TRIBUNNEWS.COM, JAKARTA - DPR telah mengesahkan Rancangan Undang-undang nomor 17 tahun 2014 tentang MPR, DPR, DPD dan DPRD ( MD3) menjadi undang-undang pada rapat paripurna, Senin (12/2/2018).
Pengesahan tersebut dilakukan dewan setelah 8 dari 10 fraksi menyetujui.
Sementara dua fraksi yakni PPP dan NasDem meminta pengesahan ditunda.
Menteri Hukum dan HAM Yasonna Laoly yang hadir dalam rapat paripurna pengesahan UU MD3 mengatakan adanya fraksi yang meminta penundaan pengesahan menurutnya hal yang wajar.

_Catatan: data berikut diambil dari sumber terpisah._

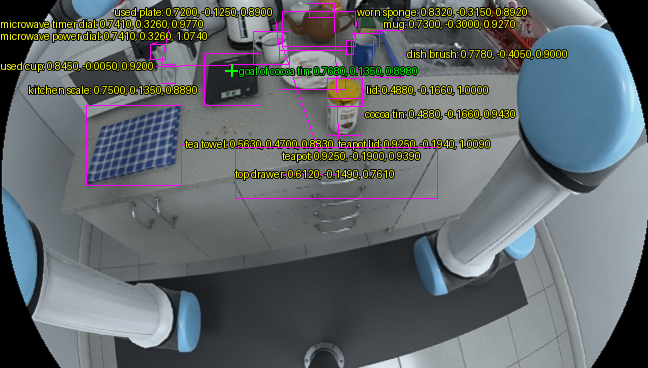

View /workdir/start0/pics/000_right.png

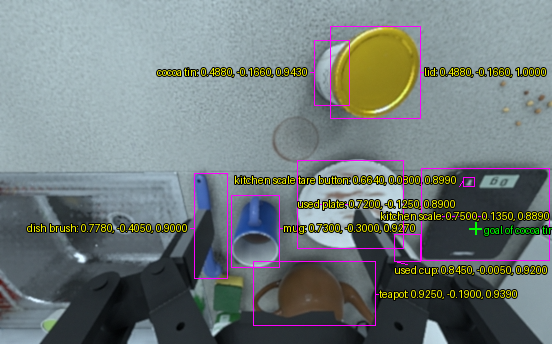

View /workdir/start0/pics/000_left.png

Baca: UU MD3 Disahkan, Pasal Kontroversial Jadi Sorotan
Bila pun kemudian ada ketidakpuasan terhadap undang-undang tersebut maka dapat mengajukan uji materi ke Mahkamah Konstitusi.
"Bukan sekali dua kali ini UU ada berbeda pendapat. Sah-sah sajalah. Kalau nanti ada gilirannya yang mau nguji (ke MK) silakan saja. Itu kan biasa,” ujar Yasonna usai paripurna di Kompleks Parlemen, Senayan, Jakarta, Senin, (12/2/2018),
Adapun sejumlah pasal yang menjadi sorotan salah satunya mengenai pasal 245 UU MD3 yang menyebutkan pemeriksaan anggota dewan yang terlibat tindak pidana harus seizin Mahkamah Kehormatan Dewan (MKD) menurut Yasonna sudah sesuai dengan ketentuan MK.
Pemeriksaan tetap harus seizin presiden dengan pertimbangan MKD.
"Pada putusan MK di katakan harus mengenai persetujuan presiden ya itu aja. Kalaupun ada ditambah anak kalimat, mempertimbangkan MK itu hanya mempertimbangkan, tidak ada kewajiban," katanya.
Sementara itu terkait dengan asal 122 huruf K yang mengatur mengenai penghinaan parlemen menurut Yasonna merupakan hal yang wajar.
Aturan tersebut juga diterapkan disejumlah negara.
"Kalau tidak setuju ya sudah lah, merasa itu melanggar hak, ada MK, tidak apa-apa biar berjalan aja," pungkasnya.